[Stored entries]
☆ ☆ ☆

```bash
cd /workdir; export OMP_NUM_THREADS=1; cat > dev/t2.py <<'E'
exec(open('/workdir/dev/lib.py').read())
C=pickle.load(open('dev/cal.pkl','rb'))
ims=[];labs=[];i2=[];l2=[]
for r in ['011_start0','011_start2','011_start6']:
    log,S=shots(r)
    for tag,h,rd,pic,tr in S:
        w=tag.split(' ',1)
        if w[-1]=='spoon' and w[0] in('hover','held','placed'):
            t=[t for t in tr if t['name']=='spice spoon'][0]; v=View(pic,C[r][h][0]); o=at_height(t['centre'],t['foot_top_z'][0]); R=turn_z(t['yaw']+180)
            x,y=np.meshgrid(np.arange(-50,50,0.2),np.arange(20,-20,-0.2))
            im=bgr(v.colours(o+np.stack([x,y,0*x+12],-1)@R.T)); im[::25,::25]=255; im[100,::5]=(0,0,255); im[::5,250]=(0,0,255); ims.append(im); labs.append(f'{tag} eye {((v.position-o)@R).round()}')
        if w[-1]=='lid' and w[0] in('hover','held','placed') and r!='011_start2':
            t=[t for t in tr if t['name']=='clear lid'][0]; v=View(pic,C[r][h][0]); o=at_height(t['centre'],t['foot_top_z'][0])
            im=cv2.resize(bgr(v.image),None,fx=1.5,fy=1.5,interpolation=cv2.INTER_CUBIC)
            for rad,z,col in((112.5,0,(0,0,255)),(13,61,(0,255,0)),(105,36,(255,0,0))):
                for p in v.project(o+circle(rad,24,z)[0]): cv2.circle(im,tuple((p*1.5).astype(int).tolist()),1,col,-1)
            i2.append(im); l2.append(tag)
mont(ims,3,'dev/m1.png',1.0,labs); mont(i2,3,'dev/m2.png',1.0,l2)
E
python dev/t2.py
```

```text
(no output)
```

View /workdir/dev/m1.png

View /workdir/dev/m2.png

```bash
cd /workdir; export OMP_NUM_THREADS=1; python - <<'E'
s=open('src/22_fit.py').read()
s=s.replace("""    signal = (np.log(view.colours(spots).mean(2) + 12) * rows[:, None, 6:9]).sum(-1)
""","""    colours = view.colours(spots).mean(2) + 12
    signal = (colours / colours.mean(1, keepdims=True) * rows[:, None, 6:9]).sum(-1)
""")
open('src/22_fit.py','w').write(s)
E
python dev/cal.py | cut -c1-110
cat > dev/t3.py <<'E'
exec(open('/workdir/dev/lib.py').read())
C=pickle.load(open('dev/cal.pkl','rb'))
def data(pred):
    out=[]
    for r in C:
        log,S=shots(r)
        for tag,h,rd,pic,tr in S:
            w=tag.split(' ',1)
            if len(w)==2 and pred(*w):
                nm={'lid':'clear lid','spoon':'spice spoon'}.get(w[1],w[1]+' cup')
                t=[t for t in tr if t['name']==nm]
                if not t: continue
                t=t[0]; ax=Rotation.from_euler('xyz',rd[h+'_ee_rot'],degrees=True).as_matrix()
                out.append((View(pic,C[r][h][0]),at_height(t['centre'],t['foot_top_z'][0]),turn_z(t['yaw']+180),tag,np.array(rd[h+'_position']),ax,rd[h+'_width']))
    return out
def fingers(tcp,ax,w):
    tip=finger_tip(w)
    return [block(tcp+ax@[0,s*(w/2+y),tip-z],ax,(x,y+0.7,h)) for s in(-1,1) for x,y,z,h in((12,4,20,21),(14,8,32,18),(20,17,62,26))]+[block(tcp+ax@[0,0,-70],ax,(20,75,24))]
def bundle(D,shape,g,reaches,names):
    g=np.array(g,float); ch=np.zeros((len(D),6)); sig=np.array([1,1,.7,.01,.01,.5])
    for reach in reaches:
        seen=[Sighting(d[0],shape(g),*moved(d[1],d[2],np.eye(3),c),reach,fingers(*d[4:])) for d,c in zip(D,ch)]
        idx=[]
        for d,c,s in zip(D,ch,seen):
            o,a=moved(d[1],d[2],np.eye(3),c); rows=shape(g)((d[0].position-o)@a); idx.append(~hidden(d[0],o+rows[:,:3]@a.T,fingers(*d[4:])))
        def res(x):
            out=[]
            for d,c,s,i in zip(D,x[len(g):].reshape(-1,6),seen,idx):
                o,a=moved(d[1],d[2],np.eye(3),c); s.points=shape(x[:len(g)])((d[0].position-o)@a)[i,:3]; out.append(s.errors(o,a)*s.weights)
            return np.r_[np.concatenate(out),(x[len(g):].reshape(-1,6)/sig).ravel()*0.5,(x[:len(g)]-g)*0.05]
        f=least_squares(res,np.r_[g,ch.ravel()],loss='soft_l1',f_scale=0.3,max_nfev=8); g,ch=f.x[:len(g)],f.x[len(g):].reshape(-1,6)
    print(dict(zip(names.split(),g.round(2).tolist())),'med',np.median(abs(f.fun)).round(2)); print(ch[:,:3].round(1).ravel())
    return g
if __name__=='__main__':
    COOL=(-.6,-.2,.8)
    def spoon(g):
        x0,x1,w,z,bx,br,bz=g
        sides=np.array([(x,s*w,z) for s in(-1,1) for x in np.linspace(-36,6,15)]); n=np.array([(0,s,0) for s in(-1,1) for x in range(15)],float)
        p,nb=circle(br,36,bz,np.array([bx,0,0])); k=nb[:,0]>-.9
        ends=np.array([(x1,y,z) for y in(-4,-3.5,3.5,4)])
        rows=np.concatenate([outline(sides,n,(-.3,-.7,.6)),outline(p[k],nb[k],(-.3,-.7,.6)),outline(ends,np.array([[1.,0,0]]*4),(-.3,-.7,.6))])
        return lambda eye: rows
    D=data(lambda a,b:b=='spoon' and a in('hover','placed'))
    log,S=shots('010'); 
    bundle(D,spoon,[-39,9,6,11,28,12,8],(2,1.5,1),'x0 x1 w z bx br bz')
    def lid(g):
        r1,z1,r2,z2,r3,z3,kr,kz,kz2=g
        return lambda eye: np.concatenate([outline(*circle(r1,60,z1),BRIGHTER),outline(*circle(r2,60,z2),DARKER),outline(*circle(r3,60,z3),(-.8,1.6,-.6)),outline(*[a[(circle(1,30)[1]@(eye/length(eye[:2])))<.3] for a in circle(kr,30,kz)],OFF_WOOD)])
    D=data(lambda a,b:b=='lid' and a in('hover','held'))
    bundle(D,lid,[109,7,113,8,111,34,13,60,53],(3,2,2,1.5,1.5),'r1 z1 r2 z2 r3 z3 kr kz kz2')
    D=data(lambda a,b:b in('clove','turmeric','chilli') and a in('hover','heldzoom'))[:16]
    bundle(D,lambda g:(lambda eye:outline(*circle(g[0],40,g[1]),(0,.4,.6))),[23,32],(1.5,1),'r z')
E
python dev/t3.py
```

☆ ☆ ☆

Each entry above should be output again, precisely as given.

```bash
cd /workdir; export OMP_NUM_THREADS=1; cat > dev/t2.py <<'E'
exec(open('/workdir/dev/lib.py').read())
C=pickle.load(open('dev/cal.pkl','rb'))
ims=[];labs=[];i2=[];l2=[]
for r in ['011_start0','011_start2','011_start6']:
    log,S=shots(r)
    for tag,h,rd,pic,tr in S:
        w=tag.split(' ',1)
        if w[-1]=='spoon' and w[0] in('hover','held','placed'):
            t=[t for t in tr if t['name']=='spice spoon'][0]; v=View(pic,C[r][h][0]); o=at_height(t['centre'],t['foot_top_z'][0]); R=turn_z(t['yaw']+180)
            x,y=np.meshgrid(np.arange(-50,50,0.2),np.arange(20,-20,-0.2))
            im=bgr(v.colours(o+np.stack([x,y,0*x+12],-1)@R.T)); im[::25,::25]=255; im[100,::5]=(0,0,255); im[::5,250]=(0,0,255); ims.append(im); labs.append(f'{tag} eye {((v.position-o)@R).round()}')
        if w[-1]=='lid' and w[0] in('hover','held','placed') and r!='011_start2':
            t=[t for t in tr if t['name']=='clear lid'][0]; v=View(pic,C[r][h][0]); o=at_height(t['centre'],t['foot_top_z'][0])
            im=cv2.resize(bgr(v.image),None,fx=1.5,fy=1.5,interpolation=cv2.INTER_CUBIC)
            for rad,z,col in((112.5,0,(0,0,255)),(13,61,(0,255,0)),(105,36,(255,0,0))):
                for p in v.project(o+circle(rad,24,z)[0]): cv2.circle(im,tuple((p*1.5).astype(int).tolist()),1,col,-1)
            i2.append(im); l2.append(tag)
mont(ims,3,'dev/m1.png',1.0,labs); mont(i2,3,'dev/m2.png',1.0,l2)
E
python dev/t2.py
```

```text
(no output)
```

View /workdir/dev/m1.png

View /workdir/dev/m2.png

```bash
cd /workdir; export OMP_NUM_THREADS=1; python - <<'E'
s=open('src/22_fit.py').read()
s=s.replace("""    signal = (np.log(view.colours(spots).mean(2) + 12) * rows[:, None, 6:9]).sum(-1)
""","""    colours = view.colours(spots).mean(2) + 12
    signal = (colours / colours.mean(1, keepdims=True) * rows[:, None, 6:9]).sum(-1)
""")
open('src/22_fit.py','w').write(s)
E
python dev/cal.py | cut -c1-110
cat > dev/t3.py <<'E'
exec(open('/workdir/dev/lib.py').read())
C=pickle.load(open('dev/cal.pkl','rb'))
def data(pred):
    out=[]
    for r in C:
        log,S=shots(r)
        for tag,h,rd,pic,tr in S:
            w=tag.split(' ',1)
            if len(w)==2 and pred(*w):
                nm={'lid':'clear lid','spoon':'spice spoon'}.get(w[1],w[1]+' cup')
                t=[t for t in tr if t['name']==nm]
                if not t: continue
                t=t[0]; ax=Rotation.from_euler('xyz',rd[h+'_ee_rot'],degrees=True).as_matrix()
                out.append((View(pic,C[r][h][0]),at_height(t['centre'],t['foot_top_z'][0]),turn_z(t['yaw']+180),tag,np.array(rd[h+'_position']),ax,rd[h+'_width']))
    return out
def fingers(tcp,ax,w):
    tip=finger_tip(w)
    return [block(tcp+ax@[0,s*(w/2+y),tip-z],ax,(x,y+0.7,h)) for s in(-1,1) for x,y,z,h in((12,4,20,21),(14,8,32,18),(20,17,62,26))]+[block(tcp+ax@[0,0,-70],ax,(20,75,24))]
def bundle(D,shape,g,reaches,names):
    g=np.array(g,float); ch=np.zeros((len(D),6)); sig=np.array([1,1,.7,.01,.01,.5])
    for reach in reaches:
        seen=[Sighting(d[0],shape(g),*moved(d[1],d[2],np.eye(3),c),reach,fingers(*d[4:])) for d,c in zip(D,ch)]
        idx=[]
        for d,c,s in zip(D,ch,seen):
            o,a=moved(d[1],d[2],np.eye(3),c); rows=shape(g)((d[0].position-o)@a); idx.append(~hidden(d[0],o+rows[:,:3]@a.T,fingers(*d[4:])))
        def res(x):
            out=[]
            for d,c,s,i in zip(D,x[len(g):].reshape(-1,6),seen,idx):
                o,a=moved(d[1],d[2],np.eye(3),c); s.points=shape(x[:len(g)])((d[0].position-o)@a)[i,:3]; out.append(s.errors(o,a)*s.weights)
            return np.r_[np.concatenate(out),(x[len(g):].reshape(-1,6)/sig).ravel()*0.5,(x[:len(g)]-g)*0.05]
        f=least_squares(res,np.r_[g,ch.ravel()],loss='soft_l1',f_scale=0.3,max_nfev=8); g,ch=f.x[:len(g)],f.x[len(g):].reshape(-1,6)
    print(dict(zip(names.split(),g.round(2).tolist())),'med',np.median(abs(f.fun)).round(2)); print(ch[:,:3].round(1).ravel())
    return g
if __name__=='__main__':
    COOL=(-.6,-.2,.8)
    def spoon(g):
        x0,x1,w,z,bx,br,bz=g
        sides=np.array([(x,s*w,z) for s in(-1,1) for x in np.linspace(-36,6,15)]); n=np.array([(0,s,0) for s in(-1,1) for x in range(15)],float)
        p,nb=circle(br,36,bz,np.array([bx,0,0])); k=nb[:,0]>-.9
        ends=np.array([(x1,y,z) for y in(-4,-3.5,3.5,4)])
        rows=np.concatenate([outline(sides,n,(-.3,-.7,.6)),outline(p[k],nb[k],(-.3,-.7,.6)),outline(ends,np.array([[1.,0,0]]*4),(-.3,-.7,.6))])
        return lambda eye: rows
    D=data(lambda a,b:b=='spoon' and a in('hover','placed'))
    log,S=shots('010'); 
    bundle(D,spoon,[-39,9,6,11,28,12,8],(2,1.5,1),'x0 x1 w z bx br bz')
    def lid(g):
        r1,z1,r2,z2,r3,z3,kr,kz,kz2=g
        return lambda eye: np.concatenate([outline(*circle(r1,60,z1),BRIGHTER),outline(*circle(r2,60,z2),DARKER),outline(*circle(r3,60,z3),(-.8,1.6,-.6)),outline(*[a[(circle(1,30)[1]@(eye/length(eye[:2])))<.3] for a in circle(kr,30,kz)],OFF_WOOD)])
    D=data(lambda a,b:b=='lid' and a in('hover','held'))
    bundle(D,lid,[109,7,113,8,111,34,13,60,53],(3,2,2,1.5,1.5),'r1 z1 r2 z2 r3 z3 kr kz kz2')
    D=data(lambda a,b:b in('clove','turmeric','chilli') and a in('hover','heldzoom'))[:16]
    bundle(D,lambda g:(lambda eye:outline(*circle(g[0],40,g[1]),(0,.4,.6))),[23,32],(1.5,1),'r z')
E
python dev/t3.py
```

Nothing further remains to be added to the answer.